Would such a robot be conscious?
Maybe, we’re not sure, but the author believes probably not because animal consciousness arose in evolution as a means of self-preservation and persistence.
This imperative for regulation and self-maintenance in living systems isn’t restricted to only one level, but goes all of the way down from the whole body to individual cells.
The same can’t be said for any current or near-future computer, not even for the silicon beast machine described above.
The point is that the processes of physiological regulation that underpin consciousness and selfhood in the beast machine theory are bootstrapped from fundamental life processes that apply all the way down.
In this view, life, rather than information processing, is what sparks the fire of consciousness.
Review of Ex Machina and the Turing test.
In Ex Machina, a more advanced version of the Turing test is to show a person that Ava is a robot and to see if they feel that she has consciousness in spite of being a robot.
This game transforms the Turing test from a test of intelligence into a test of consciousness.
Review of the uncanny valley, GANs, ethics of AI, Westworld.
And then comes the possibility of true machine consciousness.
Whether by design or not, introducing new forms of subjective experience into the world is a problem that we’ve never faced.
Imagine a system subject to an entirely new form of suffering, one that we have no equivalent or conception of in the human realm.
Maybe it’ll be biotechnology, rather than AI, that brings us closest to synthetic consciousness.
Some people are captivated by the Singularity, the point when AI bootstraps itself beyond our understanding and outside our control.
In a post-Singularity world, us carbon-based life forms will be left far behind, our moment in the sun over and done.
The beast machine theory challenges this narrative because it argues that the entirety of consciousness comes from, and not in spite of, our nature as self-sustaining biological organisms that care about their own existence.
Our quest to understand consciousness places us more within nature and not further apart from it.
Epilogue
The old joke that a brain transplant is the only operation for which it’s better to be the donor than the recipient.
The core of the real problem approach to consciousness is to accept that consciousness exists, and then ask how the various properties of consciousness relate to properties of brains.
E.g.
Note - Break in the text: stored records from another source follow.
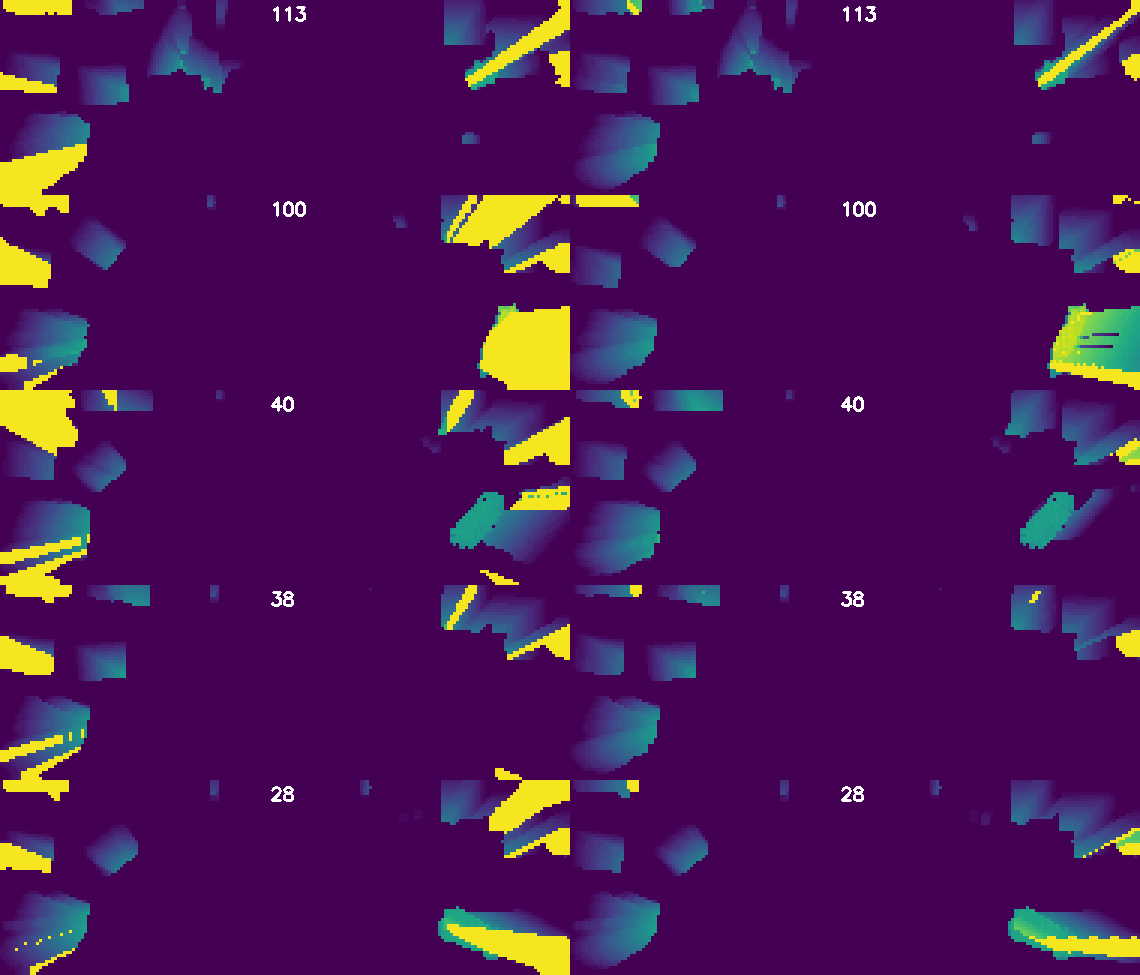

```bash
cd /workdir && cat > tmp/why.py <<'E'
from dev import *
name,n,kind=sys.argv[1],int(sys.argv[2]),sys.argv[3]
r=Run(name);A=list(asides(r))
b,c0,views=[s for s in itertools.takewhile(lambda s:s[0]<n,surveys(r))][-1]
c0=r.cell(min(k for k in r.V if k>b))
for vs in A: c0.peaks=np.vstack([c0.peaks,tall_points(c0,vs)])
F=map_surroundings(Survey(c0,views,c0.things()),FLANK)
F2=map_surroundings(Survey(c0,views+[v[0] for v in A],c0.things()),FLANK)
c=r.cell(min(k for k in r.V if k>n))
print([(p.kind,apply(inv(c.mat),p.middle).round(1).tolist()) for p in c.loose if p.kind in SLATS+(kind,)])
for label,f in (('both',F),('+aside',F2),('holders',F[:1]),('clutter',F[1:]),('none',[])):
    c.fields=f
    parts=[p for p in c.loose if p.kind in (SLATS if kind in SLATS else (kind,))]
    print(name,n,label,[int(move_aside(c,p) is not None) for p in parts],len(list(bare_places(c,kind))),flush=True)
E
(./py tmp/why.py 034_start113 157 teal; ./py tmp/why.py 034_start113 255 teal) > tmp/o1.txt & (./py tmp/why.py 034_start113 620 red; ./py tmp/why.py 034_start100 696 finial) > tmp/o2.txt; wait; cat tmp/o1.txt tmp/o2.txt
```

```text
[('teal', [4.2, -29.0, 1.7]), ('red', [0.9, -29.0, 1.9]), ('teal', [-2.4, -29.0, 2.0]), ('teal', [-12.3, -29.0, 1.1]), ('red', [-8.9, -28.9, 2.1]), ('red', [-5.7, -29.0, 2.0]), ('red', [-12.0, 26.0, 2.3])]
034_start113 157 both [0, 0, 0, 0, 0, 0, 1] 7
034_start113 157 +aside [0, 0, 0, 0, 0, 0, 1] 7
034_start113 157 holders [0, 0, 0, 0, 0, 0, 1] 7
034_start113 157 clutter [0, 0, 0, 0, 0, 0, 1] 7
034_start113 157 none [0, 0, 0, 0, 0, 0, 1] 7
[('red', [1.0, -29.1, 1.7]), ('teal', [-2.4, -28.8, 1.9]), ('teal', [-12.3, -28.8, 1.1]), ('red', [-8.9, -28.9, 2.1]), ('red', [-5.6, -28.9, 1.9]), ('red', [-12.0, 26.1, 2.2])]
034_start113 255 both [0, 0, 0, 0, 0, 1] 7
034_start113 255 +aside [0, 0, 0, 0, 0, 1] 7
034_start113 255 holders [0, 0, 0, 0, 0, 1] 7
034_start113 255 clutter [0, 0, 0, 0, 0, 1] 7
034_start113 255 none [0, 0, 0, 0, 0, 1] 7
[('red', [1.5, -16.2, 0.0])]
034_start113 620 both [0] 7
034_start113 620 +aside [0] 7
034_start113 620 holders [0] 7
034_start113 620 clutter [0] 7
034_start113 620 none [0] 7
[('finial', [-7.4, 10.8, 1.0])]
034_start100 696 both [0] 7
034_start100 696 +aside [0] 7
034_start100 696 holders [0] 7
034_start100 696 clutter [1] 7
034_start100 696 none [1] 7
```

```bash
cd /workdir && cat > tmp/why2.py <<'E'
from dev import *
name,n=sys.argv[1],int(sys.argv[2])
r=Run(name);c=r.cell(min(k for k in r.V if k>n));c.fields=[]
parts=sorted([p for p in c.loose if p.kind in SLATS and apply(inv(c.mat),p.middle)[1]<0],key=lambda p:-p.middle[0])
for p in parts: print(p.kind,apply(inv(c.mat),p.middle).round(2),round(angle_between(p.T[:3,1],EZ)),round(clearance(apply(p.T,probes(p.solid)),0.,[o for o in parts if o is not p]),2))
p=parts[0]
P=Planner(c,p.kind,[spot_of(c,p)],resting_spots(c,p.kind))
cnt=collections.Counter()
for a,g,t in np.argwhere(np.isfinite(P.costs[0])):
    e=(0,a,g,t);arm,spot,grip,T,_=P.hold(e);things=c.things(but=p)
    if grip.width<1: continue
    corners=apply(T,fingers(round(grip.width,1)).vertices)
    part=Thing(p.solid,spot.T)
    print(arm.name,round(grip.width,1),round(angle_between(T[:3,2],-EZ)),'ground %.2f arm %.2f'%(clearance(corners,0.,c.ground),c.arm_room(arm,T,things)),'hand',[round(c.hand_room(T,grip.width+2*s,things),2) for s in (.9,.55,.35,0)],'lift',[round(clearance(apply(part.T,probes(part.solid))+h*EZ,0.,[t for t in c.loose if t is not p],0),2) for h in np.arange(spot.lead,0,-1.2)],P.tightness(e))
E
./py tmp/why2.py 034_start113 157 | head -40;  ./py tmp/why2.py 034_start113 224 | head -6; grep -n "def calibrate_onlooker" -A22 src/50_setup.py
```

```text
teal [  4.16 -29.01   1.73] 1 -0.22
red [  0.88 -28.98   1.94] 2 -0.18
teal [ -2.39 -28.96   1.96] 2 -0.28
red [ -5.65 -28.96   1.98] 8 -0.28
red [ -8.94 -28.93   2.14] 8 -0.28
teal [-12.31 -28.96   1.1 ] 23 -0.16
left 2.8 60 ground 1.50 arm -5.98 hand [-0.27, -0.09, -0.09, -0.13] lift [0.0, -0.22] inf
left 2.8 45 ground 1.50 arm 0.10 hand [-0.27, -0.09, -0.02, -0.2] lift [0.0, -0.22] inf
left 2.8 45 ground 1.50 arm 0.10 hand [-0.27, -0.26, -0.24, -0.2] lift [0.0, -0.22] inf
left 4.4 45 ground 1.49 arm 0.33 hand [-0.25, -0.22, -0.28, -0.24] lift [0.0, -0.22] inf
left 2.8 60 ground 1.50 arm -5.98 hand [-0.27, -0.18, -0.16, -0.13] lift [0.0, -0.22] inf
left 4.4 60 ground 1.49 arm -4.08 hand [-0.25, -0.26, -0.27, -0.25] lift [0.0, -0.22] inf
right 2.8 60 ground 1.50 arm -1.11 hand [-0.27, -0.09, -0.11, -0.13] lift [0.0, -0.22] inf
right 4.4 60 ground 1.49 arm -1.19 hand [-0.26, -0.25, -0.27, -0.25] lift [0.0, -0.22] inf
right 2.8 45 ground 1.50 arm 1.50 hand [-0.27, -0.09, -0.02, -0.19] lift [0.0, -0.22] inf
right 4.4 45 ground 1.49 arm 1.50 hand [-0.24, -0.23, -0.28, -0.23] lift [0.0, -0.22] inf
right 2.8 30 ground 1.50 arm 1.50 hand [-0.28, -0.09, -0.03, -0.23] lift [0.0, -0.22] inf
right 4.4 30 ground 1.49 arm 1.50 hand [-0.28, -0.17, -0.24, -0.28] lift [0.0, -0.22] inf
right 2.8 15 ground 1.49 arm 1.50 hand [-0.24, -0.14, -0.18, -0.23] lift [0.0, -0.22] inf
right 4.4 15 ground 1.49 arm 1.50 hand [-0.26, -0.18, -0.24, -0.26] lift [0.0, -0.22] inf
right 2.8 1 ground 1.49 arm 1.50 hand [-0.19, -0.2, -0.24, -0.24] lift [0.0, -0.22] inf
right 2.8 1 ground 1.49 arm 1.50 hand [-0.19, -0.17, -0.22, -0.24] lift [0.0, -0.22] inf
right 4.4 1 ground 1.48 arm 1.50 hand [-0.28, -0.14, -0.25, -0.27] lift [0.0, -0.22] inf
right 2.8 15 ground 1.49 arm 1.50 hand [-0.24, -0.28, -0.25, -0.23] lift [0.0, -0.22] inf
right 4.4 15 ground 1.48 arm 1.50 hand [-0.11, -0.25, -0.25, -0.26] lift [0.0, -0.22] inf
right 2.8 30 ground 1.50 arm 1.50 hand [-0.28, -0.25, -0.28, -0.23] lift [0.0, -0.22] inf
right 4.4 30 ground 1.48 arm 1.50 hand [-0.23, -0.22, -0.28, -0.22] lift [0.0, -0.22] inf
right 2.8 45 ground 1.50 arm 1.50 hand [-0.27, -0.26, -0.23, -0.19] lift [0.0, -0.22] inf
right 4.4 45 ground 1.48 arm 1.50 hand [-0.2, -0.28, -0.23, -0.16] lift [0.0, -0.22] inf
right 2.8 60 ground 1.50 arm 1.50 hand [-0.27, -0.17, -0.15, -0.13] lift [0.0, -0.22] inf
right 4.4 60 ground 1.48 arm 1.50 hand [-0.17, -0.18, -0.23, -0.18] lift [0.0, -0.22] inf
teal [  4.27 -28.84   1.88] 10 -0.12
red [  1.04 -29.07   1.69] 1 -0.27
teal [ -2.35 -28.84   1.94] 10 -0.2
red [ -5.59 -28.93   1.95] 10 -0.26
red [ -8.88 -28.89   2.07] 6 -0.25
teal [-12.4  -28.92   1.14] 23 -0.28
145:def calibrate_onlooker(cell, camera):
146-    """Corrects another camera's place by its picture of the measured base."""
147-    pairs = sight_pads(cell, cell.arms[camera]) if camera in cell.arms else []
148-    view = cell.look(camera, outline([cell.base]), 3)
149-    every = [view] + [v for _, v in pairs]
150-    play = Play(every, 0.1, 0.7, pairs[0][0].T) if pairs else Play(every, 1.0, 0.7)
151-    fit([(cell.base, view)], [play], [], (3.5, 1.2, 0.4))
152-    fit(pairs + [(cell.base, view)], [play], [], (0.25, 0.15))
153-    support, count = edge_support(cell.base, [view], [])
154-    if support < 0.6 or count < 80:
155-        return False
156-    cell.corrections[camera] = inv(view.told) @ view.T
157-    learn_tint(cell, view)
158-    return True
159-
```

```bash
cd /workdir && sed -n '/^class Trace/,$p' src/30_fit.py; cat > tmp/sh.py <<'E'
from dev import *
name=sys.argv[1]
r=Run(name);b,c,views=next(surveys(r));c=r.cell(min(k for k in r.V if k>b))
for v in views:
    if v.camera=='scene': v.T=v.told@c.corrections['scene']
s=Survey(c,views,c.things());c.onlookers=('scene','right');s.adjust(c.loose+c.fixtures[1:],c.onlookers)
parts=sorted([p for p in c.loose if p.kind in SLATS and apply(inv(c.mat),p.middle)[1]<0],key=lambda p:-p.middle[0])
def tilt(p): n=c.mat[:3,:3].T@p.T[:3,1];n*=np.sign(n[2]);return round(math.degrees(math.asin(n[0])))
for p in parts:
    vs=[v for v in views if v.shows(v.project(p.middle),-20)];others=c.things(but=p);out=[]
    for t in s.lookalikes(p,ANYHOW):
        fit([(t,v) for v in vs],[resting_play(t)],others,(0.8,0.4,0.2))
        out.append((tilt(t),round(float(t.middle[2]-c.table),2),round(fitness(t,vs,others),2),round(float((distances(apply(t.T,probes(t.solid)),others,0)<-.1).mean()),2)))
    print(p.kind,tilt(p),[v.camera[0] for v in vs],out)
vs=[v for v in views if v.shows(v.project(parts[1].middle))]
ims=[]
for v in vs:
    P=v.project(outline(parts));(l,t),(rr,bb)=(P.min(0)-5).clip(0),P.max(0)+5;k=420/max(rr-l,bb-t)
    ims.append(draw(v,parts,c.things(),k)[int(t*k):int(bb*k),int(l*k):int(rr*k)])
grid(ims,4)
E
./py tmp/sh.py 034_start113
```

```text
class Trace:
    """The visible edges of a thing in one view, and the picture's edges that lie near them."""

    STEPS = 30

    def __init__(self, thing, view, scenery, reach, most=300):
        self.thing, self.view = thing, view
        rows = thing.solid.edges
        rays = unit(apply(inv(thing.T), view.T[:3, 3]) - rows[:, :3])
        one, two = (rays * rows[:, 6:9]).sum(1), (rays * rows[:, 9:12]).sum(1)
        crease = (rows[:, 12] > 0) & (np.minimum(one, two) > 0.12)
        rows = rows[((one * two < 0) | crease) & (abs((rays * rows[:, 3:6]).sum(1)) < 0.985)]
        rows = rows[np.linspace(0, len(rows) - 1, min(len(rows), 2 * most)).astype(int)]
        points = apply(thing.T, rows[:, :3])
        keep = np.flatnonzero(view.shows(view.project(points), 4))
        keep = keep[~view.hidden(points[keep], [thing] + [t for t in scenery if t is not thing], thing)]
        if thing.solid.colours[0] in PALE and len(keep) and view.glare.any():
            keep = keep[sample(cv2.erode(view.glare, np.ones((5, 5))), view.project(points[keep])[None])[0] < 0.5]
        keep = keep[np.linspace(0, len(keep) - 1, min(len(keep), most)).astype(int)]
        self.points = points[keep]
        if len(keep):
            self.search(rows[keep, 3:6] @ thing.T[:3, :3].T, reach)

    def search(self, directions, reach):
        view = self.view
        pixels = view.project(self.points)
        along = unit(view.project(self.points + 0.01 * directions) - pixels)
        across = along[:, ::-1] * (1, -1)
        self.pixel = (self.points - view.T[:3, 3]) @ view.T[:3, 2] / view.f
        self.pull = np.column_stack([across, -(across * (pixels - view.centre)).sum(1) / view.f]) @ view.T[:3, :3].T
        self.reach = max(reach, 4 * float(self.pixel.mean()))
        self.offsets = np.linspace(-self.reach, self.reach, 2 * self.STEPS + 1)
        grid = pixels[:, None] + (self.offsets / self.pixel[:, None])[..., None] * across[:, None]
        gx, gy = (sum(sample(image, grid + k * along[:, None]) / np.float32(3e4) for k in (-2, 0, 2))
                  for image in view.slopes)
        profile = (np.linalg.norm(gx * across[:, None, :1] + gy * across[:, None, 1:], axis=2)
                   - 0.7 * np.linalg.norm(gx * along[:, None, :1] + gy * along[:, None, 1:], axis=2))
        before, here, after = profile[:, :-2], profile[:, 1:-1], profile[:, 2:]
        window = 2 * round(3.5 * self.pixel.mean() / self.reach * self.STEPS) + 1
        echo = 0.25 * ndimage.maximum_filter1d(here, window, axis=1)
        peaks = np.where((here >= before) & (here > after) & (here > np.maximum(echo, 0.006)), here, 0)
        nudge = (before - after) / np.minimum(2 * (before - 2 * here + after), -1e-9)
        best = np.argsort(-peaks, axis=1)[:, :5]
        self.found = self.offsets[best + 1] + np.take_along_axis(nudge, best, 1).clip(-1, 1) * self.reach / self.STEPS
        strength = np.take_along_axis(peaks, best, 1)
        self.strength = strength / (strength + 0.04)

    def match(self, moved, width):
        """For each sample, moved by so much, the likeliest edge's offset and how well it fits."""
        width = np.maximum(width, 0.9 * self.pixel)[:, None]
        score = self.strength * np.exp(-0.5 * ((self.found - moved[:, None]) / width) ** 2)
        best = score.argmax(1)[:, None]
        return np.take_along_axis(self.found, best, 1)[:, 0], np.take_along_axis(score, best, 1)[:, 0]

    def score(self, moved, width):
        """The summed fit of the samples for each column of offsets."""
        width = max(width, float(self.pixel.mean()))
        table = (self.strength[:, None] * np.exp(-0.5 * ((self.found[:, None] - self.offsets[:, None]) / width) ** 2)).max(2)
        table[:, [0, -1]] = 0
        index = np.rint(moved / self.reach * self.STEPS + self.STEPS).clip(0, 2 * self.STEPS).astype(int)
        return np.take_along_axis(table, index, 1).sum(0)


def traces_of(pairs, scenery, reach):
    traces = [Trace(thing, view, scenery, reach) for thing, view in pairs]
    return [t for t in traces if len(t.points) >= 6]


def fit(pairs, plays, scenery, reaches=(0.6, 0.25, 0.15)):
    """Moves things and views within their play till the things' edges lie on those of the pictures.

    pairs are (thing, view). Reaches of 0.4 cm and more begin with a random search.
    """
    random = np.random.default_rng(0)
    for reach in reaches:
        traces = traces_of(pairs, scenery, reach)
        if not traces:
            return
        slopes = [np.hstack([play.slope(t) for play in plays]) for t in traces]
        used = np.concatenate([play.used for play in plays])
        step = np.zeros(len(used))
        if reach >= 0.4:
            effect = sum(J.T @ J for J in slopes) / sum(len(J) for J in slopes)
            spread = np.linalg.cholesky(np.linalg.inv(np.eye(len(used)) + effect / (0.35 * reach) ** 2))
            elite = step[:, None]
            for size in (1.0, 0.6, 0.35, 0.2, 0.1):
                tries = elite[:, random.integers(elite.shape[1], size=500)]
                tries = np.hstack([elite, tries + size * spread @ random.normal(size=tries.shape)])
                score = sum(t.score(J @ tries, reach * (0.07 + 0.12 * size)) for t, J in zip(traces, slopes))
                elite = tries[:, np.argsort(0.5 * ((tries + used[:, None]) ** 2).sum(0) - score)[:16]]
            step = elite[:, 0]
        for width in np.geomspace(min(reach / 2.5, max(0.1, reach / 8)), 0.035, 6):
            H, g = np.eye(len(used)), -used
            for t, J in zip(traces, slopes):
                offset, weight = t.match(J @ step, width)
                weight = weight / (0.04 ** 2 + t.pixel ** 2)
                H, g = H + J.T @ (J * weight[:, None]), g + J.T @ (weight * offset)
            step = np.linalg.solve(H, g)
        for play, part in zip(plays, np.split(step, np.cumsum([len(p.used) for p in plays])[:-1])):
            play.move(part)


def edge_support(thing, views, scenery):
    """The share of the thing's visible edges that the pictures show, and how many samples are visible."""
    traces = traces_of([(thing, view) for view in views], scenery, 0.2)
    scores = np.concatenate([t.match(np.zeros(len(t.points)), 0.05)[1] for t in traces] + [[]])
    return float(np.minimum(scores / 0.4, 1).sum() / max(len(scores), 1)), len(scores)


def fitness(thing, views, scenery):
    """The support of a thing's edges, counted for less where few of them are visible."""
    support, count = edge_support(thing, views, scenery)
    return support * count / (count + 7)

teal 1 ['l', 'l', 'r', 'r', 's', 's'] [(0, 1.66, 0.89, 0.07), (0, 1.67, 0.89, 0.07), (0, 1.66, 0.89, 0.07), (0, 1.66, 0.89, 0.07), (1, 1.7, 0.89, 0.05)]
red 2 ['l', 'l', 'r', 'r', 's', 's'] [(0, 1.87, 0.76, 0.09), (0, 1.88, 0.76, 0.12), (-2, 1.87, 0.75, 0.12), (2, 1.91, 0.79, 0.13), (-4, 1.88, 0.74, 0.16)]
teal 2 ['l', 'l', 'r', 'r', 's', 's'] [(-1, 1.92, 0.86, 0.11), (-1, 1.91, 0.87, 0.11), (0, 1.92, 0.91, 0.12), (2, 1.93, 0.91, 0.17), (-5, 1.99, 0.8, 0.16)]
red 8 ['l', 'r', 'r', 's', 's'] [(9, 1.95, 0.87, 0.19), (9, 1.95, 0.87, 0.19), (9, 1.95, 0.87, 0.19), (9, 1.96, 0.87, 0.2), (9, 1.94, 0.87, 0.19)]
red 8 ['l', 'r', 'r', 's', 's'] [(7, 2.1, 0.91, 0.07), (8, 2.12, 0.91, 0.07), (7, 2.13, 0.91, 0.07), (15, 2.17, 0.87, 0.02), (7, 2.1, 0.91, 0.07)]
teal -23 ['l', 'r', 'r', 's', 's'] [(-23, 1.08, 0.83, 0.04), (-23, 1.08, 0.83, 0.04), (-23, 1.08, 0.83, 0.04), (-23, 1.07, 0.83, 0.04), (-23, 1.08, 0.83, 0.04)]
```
Correlate patterns of brain activity to types of conscious experiences.
The challenge is to build increasingly sturdy explanatory bridges between mechanism and phenomenology.
E.g. Explaining, predicting, and controlling phenomenology.
Similar to the strategy we used to understand life, by breaking it down into properties and then accounting for each in terms of their underlying mechanisms, we can apply the same strategy to understand consciousness.
Review of conscious level, content, and self.
We live in a controlled hallucination which has evolved for utility and not accuracy.
Consciousness has its origins in the control and regulation of our physiological bodies.
The whole of human experience and mental life is sculpted by a deep-seated biological drive to stay alive; we perceive the world around us and within us because we’re alive.
As consciousness and life come together, consciousness and intelligence are teased apart.
The science of consciousness, of which the beast machine theory is one part, is now breaching the last remaining stronghold of human exceptionalism: the presumed specialness of our conscious minds.
Everything in conscious experience is a perception of sorts, and every perception is a kind of controlled or controlling hallucination.
E.g. Experiences of free will are perceptions, the flow of time is a perception, the sense of a three-dimensional world are aspects of perception.
What good is a science of consciousness unless it sheds new light on our individual mental lives and of the inner lives of those around us?
When the controlled hallucination of being you finally breaks down into nothingness, when oblivion isn’t an anaesthesia-induced interruption to the river of consciousness but a return to the eternity that each of us emerged from, it’s not so bad if a little mystery remains.